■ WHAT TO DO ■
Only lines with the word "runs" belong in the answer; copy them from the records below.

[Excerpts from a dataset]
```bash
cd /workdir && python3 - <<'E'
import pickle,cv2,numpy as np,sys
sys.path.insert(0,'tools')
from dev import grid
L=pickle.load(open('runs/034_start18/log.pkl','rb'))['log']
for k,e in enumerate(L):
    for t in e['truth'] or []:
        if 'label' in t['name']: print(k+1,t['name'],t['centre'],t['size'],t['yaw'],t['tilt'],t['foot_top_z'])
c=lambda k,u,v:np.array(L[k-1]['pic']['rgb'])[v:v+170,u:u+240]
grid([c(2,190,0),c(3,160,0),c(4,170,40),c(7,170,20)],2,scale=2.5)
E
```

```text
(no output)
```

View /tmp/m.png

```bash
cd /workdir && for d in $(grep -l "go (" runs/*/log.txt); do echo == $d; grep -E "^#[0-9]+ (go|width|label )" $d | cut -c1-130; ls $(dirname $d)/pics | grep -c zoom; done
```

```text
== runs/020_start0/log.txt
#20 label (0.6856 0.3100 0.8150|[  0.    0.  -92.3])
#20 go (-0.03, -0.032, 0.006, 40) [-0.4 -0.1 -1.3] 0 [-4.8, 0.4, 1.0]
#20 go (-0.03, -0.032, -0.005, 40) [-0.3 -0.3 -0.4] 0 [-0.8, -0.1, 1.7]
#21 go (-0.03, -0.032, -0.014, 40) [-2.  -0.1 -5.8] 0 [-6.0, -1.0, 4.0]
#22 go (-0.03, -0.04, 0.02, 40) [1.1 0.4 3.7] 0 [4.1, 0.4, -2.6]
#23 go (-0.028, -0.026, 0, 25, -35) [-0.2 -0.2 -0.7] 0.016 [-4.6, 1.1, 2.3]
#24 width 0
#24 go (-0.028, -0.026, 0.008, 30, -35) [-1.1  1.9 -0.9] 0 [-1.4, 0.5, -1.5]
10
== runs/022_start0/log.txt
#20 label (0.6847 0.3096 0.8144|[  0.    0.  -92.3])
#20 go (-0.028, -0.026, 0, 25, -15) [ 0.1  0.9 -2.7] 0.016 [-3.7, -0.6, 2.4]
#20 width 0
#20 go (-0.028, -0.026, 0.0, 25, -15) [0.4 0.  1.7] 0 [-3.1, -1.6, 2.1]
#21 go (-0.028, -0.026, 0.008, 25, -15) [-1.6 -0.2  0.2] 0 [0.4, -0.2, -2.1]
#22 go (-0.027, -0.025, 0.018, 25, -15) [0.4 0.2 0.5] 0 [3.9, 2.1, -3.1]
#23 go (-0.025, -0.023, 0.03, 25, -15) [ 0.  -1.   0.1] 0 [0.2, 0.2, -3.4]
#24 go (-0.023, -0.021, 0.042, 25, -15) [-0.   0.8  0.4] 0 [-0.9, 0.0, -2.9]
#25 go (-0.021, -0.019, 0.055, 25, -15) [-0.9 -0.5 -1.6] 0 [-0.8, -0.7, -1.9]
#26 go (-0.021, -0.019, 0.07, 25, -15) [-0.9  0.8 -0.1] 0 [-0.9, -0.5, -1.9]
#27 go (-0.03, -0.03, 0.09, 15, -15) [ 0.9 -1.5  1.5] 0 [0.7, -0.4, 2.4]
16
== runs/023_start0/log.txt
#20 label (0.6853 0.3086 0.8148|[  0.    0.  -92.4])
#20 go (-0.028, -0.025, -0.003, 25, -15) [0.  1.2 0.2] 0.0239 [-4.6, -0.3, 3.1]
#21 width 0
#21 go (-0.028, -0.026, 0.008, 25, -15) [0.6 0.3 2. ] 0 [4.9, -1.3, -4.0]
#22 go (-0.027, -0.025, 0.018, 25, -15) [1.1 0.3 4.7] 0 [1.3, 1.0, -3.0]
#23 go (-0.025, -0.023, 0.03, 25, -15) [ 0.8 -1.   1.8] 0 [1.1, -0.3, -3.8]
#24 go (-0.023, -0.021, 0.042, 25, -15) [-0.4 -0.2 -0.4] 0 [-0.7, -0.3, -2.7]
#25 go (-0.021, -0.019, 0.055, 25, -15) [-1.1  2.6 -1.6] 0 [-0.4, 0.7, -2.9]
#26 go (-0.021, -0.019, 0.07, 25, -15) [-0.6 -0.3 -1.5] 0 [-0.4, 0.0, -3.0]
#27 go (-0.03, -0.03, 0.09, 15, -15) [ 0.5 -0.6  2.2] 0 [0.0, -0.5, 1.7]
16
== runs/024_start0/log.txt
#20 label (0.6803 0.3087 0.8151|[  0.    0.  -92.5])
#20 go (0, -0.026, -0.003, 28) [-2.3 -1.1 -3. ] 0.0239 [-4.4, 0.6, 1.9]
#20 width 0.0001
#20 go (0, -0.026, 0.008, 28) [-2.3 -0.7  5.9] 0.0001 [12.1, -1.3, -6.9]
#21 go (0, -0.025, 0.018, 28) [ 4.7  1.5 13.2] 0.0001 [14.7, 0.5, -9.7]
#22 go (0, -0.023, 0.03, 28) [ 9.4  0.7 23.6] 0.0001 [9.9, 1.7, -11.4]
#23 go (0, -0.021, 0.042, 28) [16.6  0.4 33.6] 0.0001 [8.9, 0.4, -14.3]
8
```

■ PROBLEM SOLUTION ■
L=pickle.load(open('runs/034_start18/log.pkl','rb'))['log']
cd /workdir && for d in $(grep -l "go (" runs/*/log.txt); do echo == $d; grep -E "^#[0-9]+ (go|width|label )" $d | cut -c1-130; ls $(dirname $d)/pics | grep -c zoom; done
== runs/020_start0/log.txt
== runs/022_start0/log.txt
== runs/023_start0/log.txt
== runs/024_start0/log.txt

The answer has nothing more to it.